The subtitle of this book is among the longest I’ve seen:
CONTAINING SKETCHES OF OHIO, INDIANA, ILLINOIS, MISSOURI, MICHIGAN, WITH
THE TERRITORIES OF WISCONSIN AND ARKANSAS,
AND THE ADJACENT PARTS.
While you may think this is an early 19th century travel book, it is not. Instead, it reminds me of a county history because it details things like agriculture, township diagrams, population, river bottoms, towns, and antiquities.

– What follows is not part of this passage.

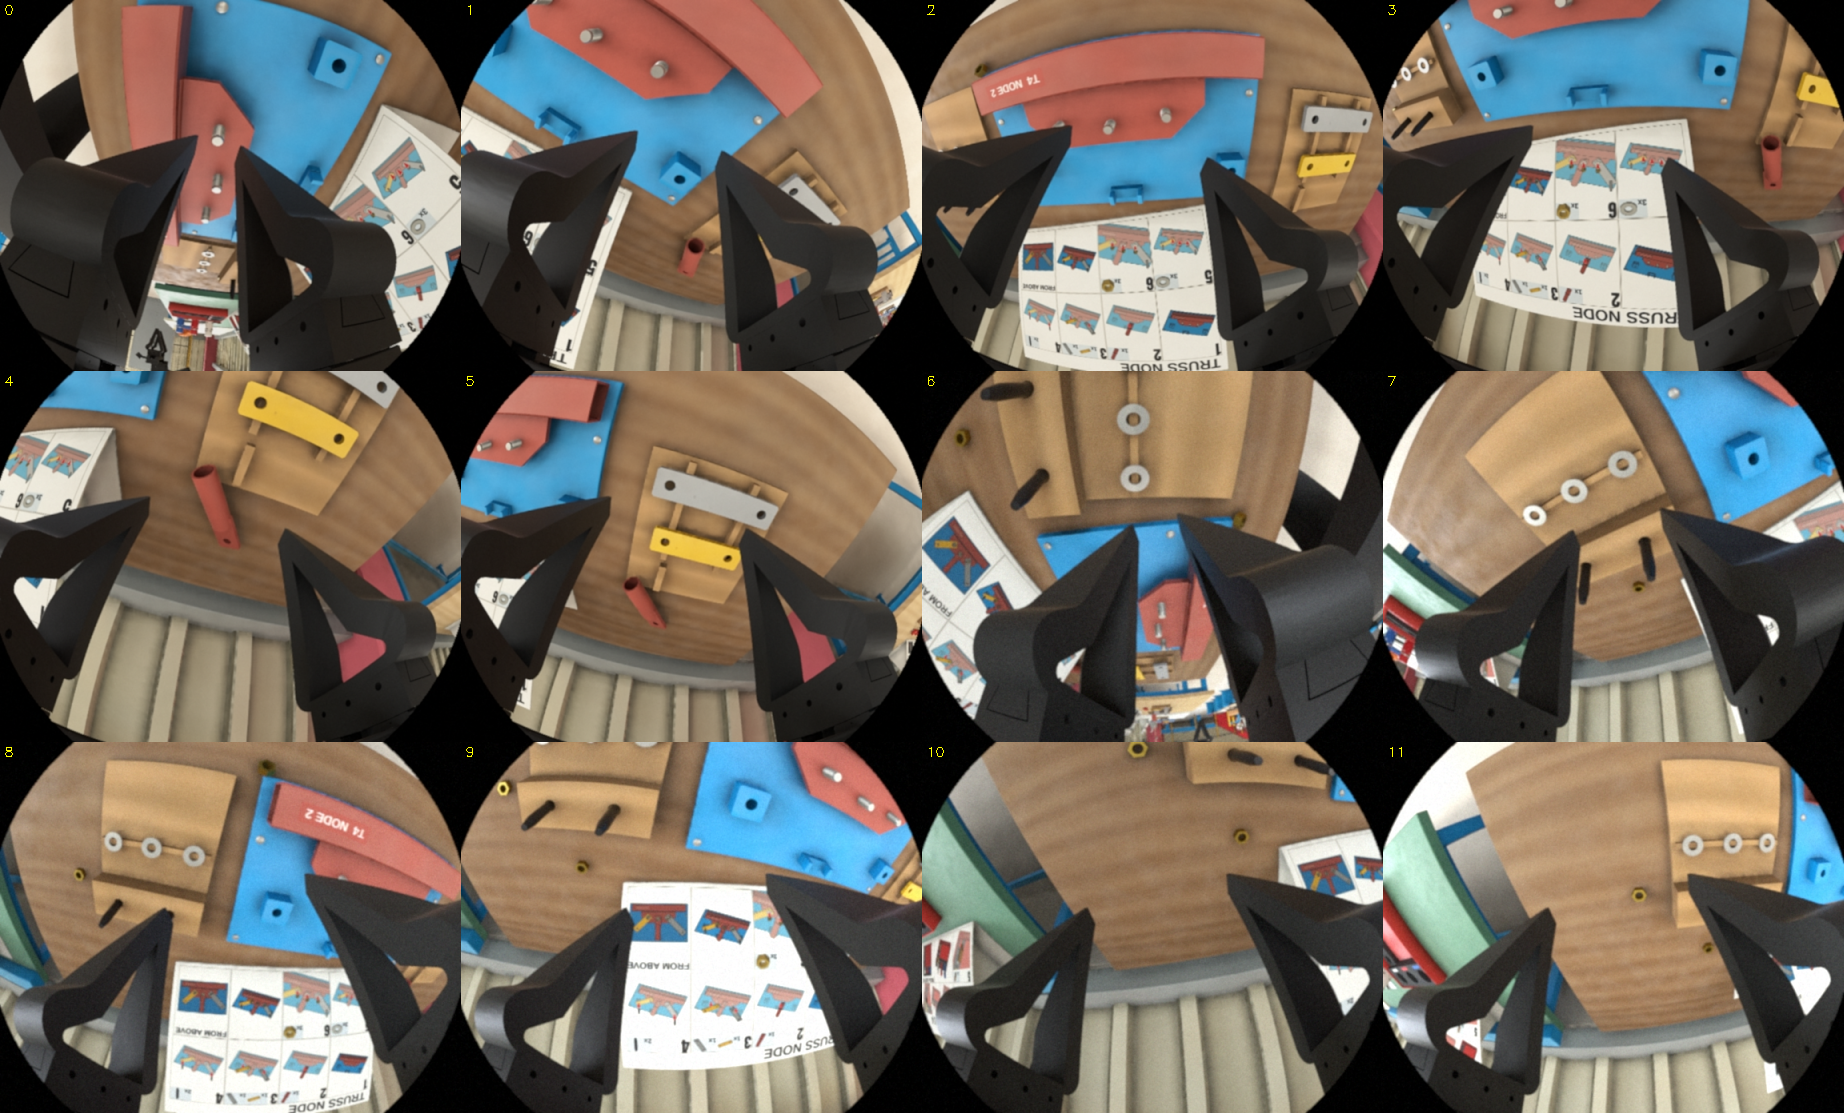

That means, if any of your ancestors lived in the places mentioned in the subtitle, this book will give you an insider view of where they lived. The excerpt below is from the chapter on Illinois:
In the southern part, that is, south of the National road leading from Terre Haute to the Mississippi, the prairies are comparatively small, varying in size from those of several miles in width, to those which contain only a few acres. As we go northward, they widen and extend on the more elevated ground between the water courses to a vast distance, and are frequently from six to twelve miles in width. Their borders are by no means uniform. Long points of timber project into the prairies, and line the banks of the streams, and points of prairie project into the timber between these streams. In many instances are copses and groves of timber, from one hundred to two thousand acres, in the midst of prairies, like islands in the ocean. This is a common feature in the country between the Sangamon river and lake Michigan, and in the northern parts of the State. The lead mine region, both in this State and the Wisconsin territory, abounds with these grove.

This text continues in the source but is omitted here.